Теперь я шагаю твердо и решительно, ярость придает мне силы.
Хочу видеть лейтенанта Кенеза… в бога его душу… И его призову к ответу, и его уложу на месте. Мерзавец!
Навстречу нам бежит группа людей, Хусар остановился, всмотрелся и закричал:
— Гаал! Гаал! Сюда!
— Гаал?!
Передо мною стоит Гаал… Кирай… Торма… Остальных не вижу. Кто-то протискивается вперед. Дядя Андраш! Хомок ощупывает меня. На спине его мой офицерский ранец, под мышкой… под мышкой зеленый бювар Арнольда.
— Откуда вы это взяли, Хомок? — спрашиваю я с застывшим сердцем.
— Господин Чутора принес час тому назад, — сказал дядя Андраш, передавая мне бювар. Смотрю на потертый сафьяновый переплет, прикасаюсь к нему.
— Ну, Гаал? — поднимаю глаза на взводного.
— Свершилось, господин лейтенант, — грустно отвечает бледный Гаал.

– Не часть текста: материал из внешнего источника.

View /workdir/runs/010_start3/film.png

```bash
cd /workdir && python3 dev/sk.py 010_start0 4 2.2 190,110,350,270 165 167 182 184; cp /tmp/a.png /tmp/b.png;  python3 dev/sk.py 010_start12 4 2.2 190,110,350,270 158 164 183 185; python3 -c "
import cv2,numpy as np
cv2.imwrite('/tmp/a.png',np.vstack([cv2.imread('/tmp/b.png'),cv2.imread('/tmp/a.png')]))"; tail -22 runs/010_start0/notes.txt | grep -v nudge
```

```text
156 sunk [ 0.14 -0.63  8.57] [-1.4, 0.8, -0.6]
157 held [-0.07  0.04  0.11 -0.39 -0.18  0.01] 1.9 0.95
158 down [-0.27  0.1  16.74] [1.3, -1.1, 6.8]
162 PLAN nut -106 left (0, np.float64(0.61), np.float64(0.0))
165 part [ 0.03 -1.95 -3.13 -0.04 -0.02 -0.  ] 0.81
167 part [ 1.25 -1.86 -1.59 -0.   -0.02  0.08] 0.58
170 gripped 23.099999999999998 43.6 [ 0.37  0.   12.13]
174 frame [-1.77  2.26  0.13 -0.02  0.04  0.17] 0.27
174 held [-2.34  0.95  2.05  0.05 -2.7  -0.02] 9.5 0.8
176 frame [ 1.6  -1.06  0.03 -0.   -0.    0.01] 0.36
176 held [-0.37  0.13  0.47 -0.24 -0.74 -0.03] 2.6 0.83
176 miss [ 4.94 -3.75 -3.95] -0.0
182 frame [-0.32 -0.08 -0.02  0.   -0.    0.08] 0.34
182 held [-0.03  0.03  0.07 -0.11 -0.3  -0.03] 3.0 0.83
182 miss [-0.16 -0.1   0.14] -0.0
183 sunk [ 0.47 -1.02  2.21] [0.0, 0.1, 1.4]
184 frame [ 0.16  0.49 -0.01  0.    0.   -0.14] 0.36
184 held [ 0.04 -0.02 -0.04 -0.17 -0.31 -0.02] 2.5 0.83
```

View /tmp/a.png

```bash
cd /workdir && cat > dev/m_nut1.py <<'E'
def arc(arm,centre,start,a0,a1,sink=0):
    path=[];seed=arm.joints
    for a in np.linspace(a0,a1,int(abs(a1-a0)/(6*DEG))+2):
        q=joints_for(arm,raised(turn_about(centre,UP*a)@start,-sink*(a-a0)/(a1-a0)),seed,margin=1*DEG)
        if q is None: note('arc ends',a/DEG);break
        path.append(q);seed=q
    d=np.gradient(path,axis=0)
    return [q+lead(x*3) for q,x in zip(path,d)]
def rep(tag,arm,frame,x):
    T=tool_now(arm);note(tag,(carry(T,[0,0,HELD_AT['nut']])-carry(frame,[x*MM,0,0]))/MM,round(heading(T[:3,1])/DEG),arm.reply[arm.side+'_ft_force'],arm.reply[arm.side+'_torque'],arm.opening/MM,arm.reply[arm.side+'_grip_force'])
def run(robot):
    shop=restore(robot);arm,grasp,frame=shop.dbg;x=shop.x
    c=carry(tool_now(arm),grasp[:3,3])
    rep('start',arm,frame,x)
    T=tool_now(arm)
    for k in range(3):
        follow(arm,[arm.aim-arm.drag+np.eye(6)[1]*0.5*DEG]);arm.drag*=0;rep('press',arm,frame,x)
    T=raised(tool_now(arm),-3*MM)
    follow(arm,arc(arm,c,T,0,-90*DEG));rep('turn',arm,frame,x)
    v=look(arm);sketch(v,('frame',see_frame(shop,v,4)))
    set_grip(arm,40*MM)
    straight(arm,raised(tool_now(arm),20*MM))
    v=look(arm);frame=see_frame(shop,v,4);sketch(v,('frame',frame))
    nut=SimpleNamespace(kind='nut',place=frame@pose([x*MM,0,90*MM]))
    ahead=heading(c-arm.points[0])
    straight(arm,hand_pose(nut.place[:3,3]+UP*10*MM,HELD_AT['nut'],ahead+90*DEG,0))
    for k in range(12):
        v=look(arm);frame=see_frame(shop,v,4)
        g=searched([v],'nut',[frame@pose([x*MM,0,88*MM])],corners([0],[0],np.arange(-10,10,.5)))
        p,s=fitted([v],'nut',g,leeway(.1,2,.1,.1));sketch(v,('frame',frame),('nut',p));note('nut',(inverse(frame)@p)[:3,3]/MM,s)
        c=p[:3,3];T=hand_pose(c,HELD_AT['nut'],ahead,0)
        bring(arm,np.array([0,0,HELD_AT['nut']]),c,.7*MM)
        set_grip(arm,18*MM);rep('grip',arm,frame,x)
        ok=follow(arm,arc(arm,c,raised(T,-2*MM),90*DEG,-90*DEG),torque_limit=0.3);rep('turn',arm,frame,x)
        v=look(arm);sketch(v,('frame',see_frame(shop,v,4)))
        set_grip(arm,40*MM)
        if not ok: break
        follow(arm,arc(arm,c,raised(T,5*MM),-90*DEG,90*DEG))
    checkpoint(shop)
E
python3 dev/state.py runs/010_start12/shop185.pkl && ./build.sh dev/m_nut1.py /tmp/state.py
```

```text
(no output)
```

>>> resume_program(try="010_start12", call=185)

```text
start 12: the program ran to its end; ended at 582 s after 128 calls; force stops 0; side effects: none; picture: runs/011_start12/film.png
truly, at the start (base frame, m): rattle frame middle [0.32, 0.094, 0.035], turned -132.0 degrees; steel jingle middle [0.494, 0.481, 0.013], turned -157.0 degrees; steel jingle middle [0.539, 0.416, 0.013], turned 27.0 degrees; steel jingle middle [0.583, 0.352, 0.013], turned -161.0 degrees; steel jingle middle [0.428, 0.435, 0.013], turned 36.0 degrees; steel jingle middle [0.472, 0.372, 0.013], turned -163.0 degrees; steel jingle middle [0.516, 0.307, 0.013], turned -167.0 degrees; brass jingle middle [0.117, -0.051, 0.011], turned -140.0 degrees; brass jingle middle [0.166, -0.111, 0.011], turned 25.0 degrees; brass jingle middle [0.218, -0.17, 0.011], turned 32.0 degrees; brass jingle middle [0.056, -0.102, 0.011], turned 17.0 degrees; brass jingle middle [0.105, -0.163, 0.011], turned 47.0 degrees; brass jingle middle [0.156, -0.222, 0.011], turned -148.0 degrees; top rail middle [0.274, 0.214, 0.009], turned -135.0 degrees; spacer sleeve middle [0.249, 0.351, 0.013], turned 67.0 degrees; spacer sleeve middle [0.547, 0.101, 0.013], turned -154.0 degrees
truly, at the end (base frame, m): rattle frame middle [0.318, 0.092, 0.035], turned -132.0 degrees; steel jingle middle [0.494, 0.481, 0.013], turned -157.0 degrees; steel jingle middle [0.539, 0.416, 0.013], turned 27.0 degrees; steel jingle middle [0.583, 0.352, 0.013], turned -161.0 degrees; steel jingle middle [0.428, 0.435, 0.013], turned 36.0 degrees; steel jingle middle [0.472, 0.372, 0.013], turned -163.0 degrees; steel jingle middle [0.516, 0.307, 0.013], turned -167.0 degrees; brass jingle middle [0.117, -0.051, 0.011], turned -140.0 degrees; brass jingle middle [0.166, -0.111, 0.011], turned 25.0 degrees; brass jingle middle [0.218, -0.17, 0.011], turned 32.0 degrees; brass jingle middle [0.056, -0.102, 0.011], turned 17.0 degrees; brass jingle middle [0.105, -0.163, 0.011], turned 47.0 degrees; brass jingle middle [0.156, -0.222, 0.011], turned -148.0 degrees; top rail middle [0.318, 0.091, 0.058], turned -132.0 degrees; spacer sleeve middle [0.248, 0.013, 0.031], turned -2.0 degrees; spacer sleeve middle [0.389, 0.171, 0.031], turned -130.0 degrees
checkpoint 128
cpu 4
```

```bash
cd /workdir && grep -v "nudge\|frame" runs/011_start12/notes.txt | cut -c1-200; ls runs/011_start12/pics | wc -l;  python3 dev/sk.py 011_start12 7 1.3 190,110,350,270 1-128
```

— Где Чутора? — крикнул я.
— Господин Чутора передал это и вернулся туда. — Дядя Хомок махнул в сторону Монте-дей-Сэй- Бузи.
Ко мне подошел Торма и взял за руку.
— Ты весь в крови, господин лейтенант.
— Да, — говорю я, — да, в крови.
Сзади кто-то крикнул:
— Итальянцы, итальянцы!
Все встрепенулись. Первая мысль у людей — бежать.
— Стой! — закричал я и поднял руку. — Инструменты долой! Примкнуть штыки! Быстро!
Инструменты с грохотом сыплются на землю. Слышен лязг стали. Артиллерия впереди меняет огонь, наши стреляют шрапнелью.
— Хусар!
— Так точно, господин лейтенант.
— Есть у вас еще одна кассета?
— Нет, господин лейтенант, — смущенно ответил Хусар.
— Ну, и так обойдемся. А теперь повернуть в ходы сообщения и вперед! Торма пойдет налево, я — направо, Гаал останется в ходах сообщения.
Все двинулись. Я вырвался из хода сообщения. Там, впереди, среди камней двигались люди. Я вынул револьвер.
— За мной! За мной! — и завернул вправо, откуда приближались темные фигуры.
Рубикон
Многие думают, что Элла моя невеста. Она здесь всего третий день и уже успела всех обворожить. Мы еще ни о чем не говорили. Очевидно, Элла ждет, чтобы я начал первый.
Эллу известили по моей просьбе. Ей послали короткое официальное извещение о том, что обер- лейтенант доктор Арнольд Шик в одном из последних боев на тридцать девятом участке нашего фронта пал смертью храбрых, а лейтенант Тибор Матраи с сильной контузией и ранением в плечо лежит в госпитале Сан-Петер и просит навестить его.
Уполномоченный Красного Креста, знаменитый венский адвокат, спросил меня:
— Фрейлейн — ваша невеста?
— Да, — коротко ответил я, не желая вдаваться в объяснения с этим ловко окопавшимся в тылу типом. А вообще доктор Изидор Керн — очень милый и любезный человек. Он взял на себя хлопоты известить Эллу немедленно, минуя военную цензуру. Ведь извещение пойдет за границу, что, конечно, весьма осложняет дело. Но ввиду того, что речь идет о господине лейтенанте… возможно, что это удастся.
Уход за мной особенный: смотрят мне в рот, ходят вокруг на цыпочках. В одном из самых отдаленных уголков роскошного замка, переделанного в военный госпиталь, Мне отвели специальные апартаменты. Персонал только и ждет, не выскажу ли я какое-нибудь желание, чтобы немедленно исполнить его. Но у меня нет желаний. Я прошу только об одном: известить Эллу и моих родных.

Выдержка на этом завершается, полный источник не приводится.